Massa 212 Geruduk Kedubes Prancis Besok, Buruh Demo Tolak Omnibus Law
VIVA – Dua aksi unjuk rasa akan berlangsung di Jakarta, Senin, 2 November 2020. Pertama, demo dari elemen buruh di depan Gedung Mahkamah Konstitusi terkait penolakan Undang-Undang Cipta Kerja Omnibus Law.
Kedua, yakni demo di depan Gedung Kedutaan Besar Perancis oleh elemen Persaudaraan Alumni 212 yang mengecam pernyataan Presiden Perancis Emmanuel Macron, yang menyinggung umat Islam.
Terkait dua aksi demo ini, Polda Metro Jaya menjelaskan kalau pihaknya tidak menerbitkan surat tanda terima pemberitahuan (STTP) terkait aksi demo besok.
"Pemberitahuannya sudah ada, tapi bagaimana pengamanannya kita siapkan saja seperti biasa," kata Kepala Bidang Hubungan Masyarakat Polda Metro Jaya, Komisaris Besar Polisi Yusri Yunus kepada wartawan, Minggu 1 November 2020.
Baca: Mahfud: Demo Pernyataan Presiden Macron Tak Boleh Anarki
Meski begitu, polisi menyebut pihaknya telah menerima surat pemberitahuan dari perwakilan kedua aksi tersebut. Polisi menegaskan tetap akan dan siap mengawal kedua aksi ini.
Sementara itu, terkait jumlah personel yang akan diterjunkan dalam kedua demo ini masih dimatangkan aparat.
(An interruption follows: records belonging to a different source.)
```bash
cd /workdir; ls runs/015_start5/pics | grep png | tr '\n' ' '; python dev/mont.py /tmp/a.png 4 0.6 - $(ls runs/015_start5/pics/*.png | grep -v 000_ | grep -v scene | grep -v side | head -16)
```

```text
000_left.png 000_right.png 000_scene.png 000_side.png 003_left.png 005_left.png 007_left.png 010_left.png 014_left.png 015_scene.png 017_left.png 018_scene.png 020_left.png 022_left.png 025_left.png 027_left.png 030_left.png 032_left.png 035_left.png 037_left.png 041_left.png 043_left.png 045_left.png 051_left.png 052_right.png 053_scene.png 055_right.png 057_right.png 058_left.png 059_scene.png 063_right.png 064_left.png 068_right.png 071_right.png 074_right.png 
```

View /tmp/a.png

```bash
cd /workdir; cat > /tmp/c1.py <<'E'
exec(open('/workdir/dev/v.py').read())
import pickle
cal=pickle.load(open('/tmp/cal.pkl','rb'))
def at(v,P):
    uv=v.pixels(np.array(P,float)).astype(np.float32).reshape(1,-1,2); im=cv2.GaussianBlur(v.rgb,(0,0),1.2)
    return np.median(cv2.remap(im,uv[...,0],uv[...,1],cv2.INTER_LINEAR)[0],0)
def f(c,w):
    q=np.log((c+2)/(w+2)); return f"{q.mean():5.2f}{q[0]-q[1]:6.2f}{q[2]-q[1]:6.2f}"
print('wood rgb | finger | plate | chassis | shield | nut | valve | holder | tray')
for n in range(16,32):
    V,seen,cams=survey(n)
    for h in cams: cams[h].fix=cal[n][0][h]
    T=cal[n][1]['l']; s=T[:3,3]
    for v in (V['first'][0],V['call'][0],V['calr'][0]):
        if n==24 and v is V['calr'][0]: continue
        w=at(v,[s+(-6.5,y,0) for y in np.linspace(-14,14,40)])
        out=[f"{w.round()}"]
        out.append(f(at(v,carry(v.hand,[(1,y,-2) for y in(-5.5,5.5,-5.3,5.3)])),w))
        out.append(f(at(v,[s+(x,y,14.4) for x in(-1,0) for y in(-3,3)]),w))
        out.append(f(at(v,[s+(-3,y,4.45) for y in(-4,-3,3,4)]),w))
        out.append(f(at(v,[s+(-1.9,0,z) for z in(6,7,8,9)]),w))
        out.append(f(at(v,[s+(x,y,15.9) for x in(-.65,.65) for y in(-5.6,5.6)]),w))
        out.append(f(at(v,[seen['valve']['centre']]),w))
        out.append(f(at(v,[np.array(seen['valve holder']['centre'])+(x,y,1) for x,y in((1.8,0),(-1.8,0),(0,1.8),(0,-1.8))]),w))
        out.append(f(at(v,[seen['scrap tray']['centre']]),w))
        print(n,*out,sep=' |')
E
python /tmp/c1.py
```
Pasalnya, jumlah personel pengamanan tergantung daripada jumlah massa yang ikut aksi.
"Di Patung Kuda sama di depan Kedutaan Prancis, (yang) mau (demo) di MK tetap kita tempatkan di Patung Kuda," katanya
Sebelumnya, Menteri Koordinator Bidang Politik, Hukum, dan Keamanan, Mahfud MD mengatakan, Presiden Jokowi telah bertemu dengan sejumlah pemuka agama dan sepakat untuk mengecam pernyataan Presiden Prancis, Emmanuel Macron, yang dinilai telah menghina agama Islam dan melukai perasaan umat Islam di dunia.
Pertemuan tersebut dilakukan Presiden Jokowi bersama Wakil Presiden Ma'ruf Amin, dan para pemuka agama dari MUI, NU, Muhammadiyah, KWI, PGI, PHDI, Permabudi, dan Matakin.
Karenanya, Mahfud menegaskan demi menjaga situasi politik dan keamanan di Indonesia, pemerintah menyerukan bahwa setiap upaya mengekspresikan atau menyatakan pendapat terkait dengan apa yang dinyatakan oleh Presiden Macron itu dapat dilakukan dengan tertib dan tidak merusak.
"Karena Indonesia ini tidak ada satu institusi atau orang atau siapa pun, yang harus dianggap ikut bertanggung jawab dengan pernyataan Presiden Macron," ujar Mahfud.